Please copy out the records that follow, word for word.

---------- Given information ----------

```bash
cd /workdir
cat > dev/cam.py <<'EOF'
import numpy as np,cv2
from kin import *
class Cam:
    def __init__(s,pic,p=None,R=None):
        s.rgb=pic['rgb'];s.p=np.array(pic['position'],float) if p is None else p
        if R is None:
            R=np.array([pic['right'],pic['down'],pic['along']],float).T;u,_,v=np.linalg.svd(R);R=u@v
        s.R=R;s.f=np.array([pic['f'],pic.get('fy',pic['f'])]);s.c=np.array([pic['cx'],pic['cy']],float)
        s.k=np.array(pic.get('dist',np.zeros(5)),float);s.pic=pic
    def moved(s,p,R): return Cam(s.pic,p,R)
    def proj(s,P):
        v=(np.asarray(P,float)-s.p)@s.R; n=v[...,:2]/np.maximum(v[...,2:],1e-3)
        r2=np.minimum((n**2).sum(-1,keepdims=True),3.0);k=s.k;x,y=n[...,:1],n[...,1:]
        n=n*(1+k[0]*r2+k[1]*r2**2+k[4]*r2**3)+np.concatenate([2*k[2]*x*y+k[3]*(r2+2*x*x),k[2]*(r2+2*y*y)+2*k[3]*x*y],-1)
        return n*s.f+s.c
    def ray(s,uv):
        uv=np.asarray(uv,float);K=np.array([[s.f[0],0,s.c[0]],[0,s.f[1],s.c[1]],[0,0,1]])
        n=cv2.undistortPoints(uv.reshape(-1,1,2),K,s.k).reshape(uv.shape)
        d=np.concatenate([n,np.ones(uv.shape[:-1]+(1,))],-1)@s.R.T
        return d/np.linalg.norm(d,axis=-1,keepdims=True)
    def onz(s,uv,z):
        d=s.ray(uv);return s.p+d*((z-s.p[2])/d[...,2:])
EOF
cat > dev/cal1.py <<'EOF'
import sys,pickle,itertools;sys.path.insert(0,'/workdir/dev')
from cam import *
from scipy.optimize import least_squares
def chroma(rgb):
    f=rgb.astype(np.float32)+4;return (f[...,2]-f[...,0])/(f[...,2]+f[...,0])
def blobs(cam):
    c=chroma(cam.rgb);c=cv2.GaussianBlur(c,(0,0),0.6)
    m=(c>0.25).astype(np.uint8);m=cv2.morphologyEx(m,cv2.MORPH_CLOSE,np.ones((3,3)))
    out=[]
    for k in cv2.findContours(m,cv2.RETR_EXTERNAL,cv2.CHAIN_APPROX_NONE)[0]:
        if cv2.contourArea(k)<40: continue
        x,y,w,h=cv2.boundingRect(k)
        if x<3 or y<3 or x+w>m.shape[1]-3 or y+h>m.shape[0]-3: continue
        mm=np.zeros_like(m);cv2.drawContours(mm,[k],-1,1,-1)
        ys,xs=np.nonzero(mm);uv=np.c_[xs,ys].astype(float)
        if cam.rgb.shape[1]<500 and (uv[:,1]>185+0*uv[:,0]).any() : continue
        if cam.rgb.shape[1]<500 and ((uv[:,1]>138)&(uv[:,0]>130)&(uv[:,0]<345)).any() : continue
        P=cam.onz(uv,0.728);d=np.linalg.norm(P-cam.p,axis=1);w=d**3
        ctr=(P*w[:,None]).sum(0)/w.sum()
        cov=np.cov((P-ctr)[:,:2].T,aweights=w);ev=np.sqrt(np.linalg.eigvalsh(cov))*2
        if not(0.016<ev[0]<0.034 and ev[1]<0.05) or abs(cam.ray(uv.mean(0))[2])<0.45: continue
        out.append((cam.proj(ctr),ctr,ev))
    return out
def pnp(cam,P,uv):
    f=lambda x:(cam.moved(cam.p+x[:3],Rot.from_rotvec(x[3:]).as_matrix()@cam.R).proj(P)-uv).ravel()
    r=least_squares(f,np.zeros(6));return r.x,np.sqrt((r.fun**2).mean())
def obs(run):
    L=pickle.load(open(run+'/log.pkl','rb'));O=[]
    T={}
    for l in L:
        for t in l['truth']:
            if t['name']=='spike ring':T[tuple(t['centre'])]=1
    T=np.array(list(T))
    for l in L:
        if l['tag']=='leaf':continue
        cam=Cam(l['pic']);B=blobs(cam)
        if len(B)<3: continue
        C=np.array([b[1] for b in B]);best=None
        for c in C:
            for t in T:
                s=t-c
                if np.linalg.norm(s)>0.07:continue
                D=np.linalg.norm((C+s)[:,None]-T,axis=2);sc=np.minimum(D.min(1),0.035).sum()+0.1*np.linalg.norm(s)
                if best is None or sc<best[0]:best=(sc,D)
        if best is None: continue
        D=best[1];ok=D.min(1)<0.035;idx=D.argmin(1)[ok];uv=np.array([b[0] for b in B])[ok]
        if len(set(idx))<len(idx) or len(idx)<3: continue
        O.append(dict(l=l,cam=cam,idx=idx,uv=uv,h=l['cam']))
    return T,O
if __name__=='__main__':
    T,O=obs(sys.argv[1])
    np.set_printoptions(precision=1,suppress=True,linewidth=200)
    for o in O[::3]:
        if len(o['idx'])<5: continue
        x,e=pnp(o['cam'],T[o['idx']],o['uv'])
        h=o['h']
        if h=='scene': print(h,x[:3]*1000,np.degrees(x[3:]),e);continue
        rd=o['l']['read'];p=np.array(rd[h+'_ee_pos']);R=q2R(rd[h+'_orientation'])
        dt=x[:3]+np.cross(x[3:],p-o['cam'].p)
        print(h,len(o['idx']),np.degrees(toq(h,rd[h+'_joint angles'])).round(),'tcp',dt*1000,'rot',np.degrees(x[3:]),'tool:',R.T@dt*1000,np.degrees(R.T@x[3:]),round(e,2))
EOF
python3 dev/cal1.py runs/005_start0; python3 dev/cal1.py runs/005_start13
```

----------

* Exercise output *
```bash
cd /workdir
cat > dev/cam.py <<'EOF'
import numpy as np,cv2
from kin import *
class Cam:
    def __init__(s,pic,p=None,R=None):
        s.rgb=pic['rgb'];s.p=np.array(pic['position'],float) if p is None else p
        if R is None:
            R=np.array([pic['right'],pic['down'],pic['along']],float).T;u,_,v=np.linalg.svd(R);R=u@v
        s.R=R;s.f=np.array([pic['f'],pic.get('fy',pic['f'])]);s.c=np.array([pic['cx'],pic['cy']],float)
        s.k=np.array(pic.get('dist',np.zeros(5)),float);s.pic=pic
    def moved(s,p,R): return Cam(s.pic,p,R)
    def proj(s,P):
        v=(np.asarray(P,float)-s.p)@s.R; n=v[...,:2]/np.maximum(v[...,2:],1e-3)
        r2=np.minimum((n**2).sum(-1,keepdims=True),3.0);k=s.k;x,y=n[...,:1],n[...,1:]
        n=n*(1+k[0]*r2+k[1]*r2**2+k[4]*r2**3)+np.concatenate([2*k[2]*x*y+k[3]*(r2+2*x*x),k[2]*(r2+2*y*y)+2*k[3]*x*y],-1)
        return n*s.f+s.c
    def ray(s,uv):
        uv=np.asarray(uv,float);K=np.array([[s.f[0],0,s.c[0]],[0,s.f[1],s.c[1]],[0,0,1]])
        n=cv2.undistortPoints(uv.reshape(-1,1,2),K,s.k).reshape(uv.shape)
        d=np.concatenate([n,np.ones(uv.shape[:-1]+(1,))],-1)@s.R.T
        return d/np.linalg.norm(d,axis=-1,keepdims=True)
    def onz(s,uv,z):
        d=s.ray(uv);return s.p+d*((z-s.p[2])/d[...,2:])
EOF
cat > dev/cal1.py <<'EOF'
import sys,pickle,itertools;sys.path.insert(0,'/workdir/dev')
from cam import *
from scipy.optimize import least_squares
def chroma(rgb):
    f=rgb.astype(np.float32)+4;return (f[...,2]-f[...,0])/(f[...,2]+f[...,0])
def blobs(cam):
    c=chroma(cam.rgb);c=cv2.GaussianBlur(c,(0,0),0.6)
    m=(c>0.25).astype(np.uint8);m=cv2.morphologyEx(m,cv2.MORPH_CLOSE,np.ones((3,3)))
    out=[]
    for k in cv2.findContours(m,cv2.RETR_EXTERNAL,cv2.CHAIN_APPROX_NONE)[0]:
        if cv2.contourArea(k)<40: continue
        x,y,w,h=cv2.boundingRect(k)
        if x<3 or y<3 or x+w>m.shape[1]-3 or y+h>m.shape[0]-3: continue
        mm=np.zeros_like(m);cv2.drawContours(mm,[k],-1,1,-1)
        ys,xs=np.nonzero(mm);uv=np.c_[xs,ys].astype(float)
        if cam.rgb.shape[1]<500 and (uv[:,1]>185+0*uv[:,0]).any() : continue
        if cam.rgb.shape[1]<500 and ((uv[:,1]>138)&(uv[:,0]>130)&(uv[:,0]<345)).any() : continue
        P=cam.onz(uv,0.728);d=np.linalg.norm(P-cam.p,axis=1);w=d**3
        ctr=(P*w[:,None]).sum(0)/w.sum()
        cov=np.cov((P-ctr)[:,:2].T,aweights=w);ev=np.sqrt(np.linalg.eigvalsh(cov))*2
        if not(0.016<ev[0]<0.034 and ev[1]<0.05) or abs(cam.ray(uv.mean(0))[2])<0.45: continue
        out.append((cam.proj(ctr),ctr,ev))
    return out
def pnp(cam,P,uv):
    f=lambda x:(cam.moved(cam.p+x[:3],Rot.from_rotvec(x[3:]).as_matrix()@cam.R).proj(P)-uv).ravel()
    r=least_squares(f,np.zeros(6));return r.x,np.sqrt((r.fun**2).mean())
def obs(run):
    L=pickle.load(open(run+'/log.pkl','rb'));O=[]
    T={}
    for l in L:
        for t in l['truth']:
            if t['name']=='spike ring':T[tuple(t['centre'])]=1
    T=np.array(list(T))
    for l in L:
        if l['tag']=='leaf':continue
        cam=Cam(l['pic']);B=blobs(cam)
        if len(B)<3: continue
        C=np.array([b[1] for b in B]);best=None
        for c in C:
            for t in T:
                s=t-c
                if np.linalg.norm(s)>0.07:continue
                D=np.linalg.norm((C+s)[:,None]-T,axis=2);sc=np.minimum(D.min(1),0.035).sum()+0.1*np.linalg.norm(s)
                if best is None or sc<best[0]:best=(sc,D)
        if best is None: continue
        D=best[1];ok=D.min(1)<0.035;idx=D.argmin(1)[ok];uv=np.array([b[0] for b in B])[ok]
        if len(set(idx))<len(idx) or len(idx)<3: continue
        O.append(dict(l=l,cam=cam,idx=idx,uv=uv,h=l['cam']))
    return T,O
if __name__=='__main__':
    T,O=obs(sys.argv[1])
    np.set_printoptions(precision=1,suppress=True,linewidth=200)
    for o in O[::3]:
        if len(o['idx'])<5: continue
        x,e=pnp(o['cam'],T[o['idx']],o['uv'])
        h=o['h']
        if h=='scene': print(h,x[:3]*1000,np.degrees(x[3:]),e);continue
        rd=o['l']['read'];p=np.array(rd[h+'_ee_pos']);R=q2R(rd[h+'_orientation'])
        dt=x[:3]+np.cross(x[3:],p-o['cam'].p)
        print(h,len(o['idx']),np.degrees(toq(h,rd[h+'_joint angles'])).round(),'tcp',dt*1000,'rot',np.degrees(x[3:]),'tool:',R.T@dt*1000,np.degrees(R.T@x[3:]),round(e,2))
EOF
python3 dev/cal1.py runs/005_start0; python3 dev/cal1.py runs/005_start13
```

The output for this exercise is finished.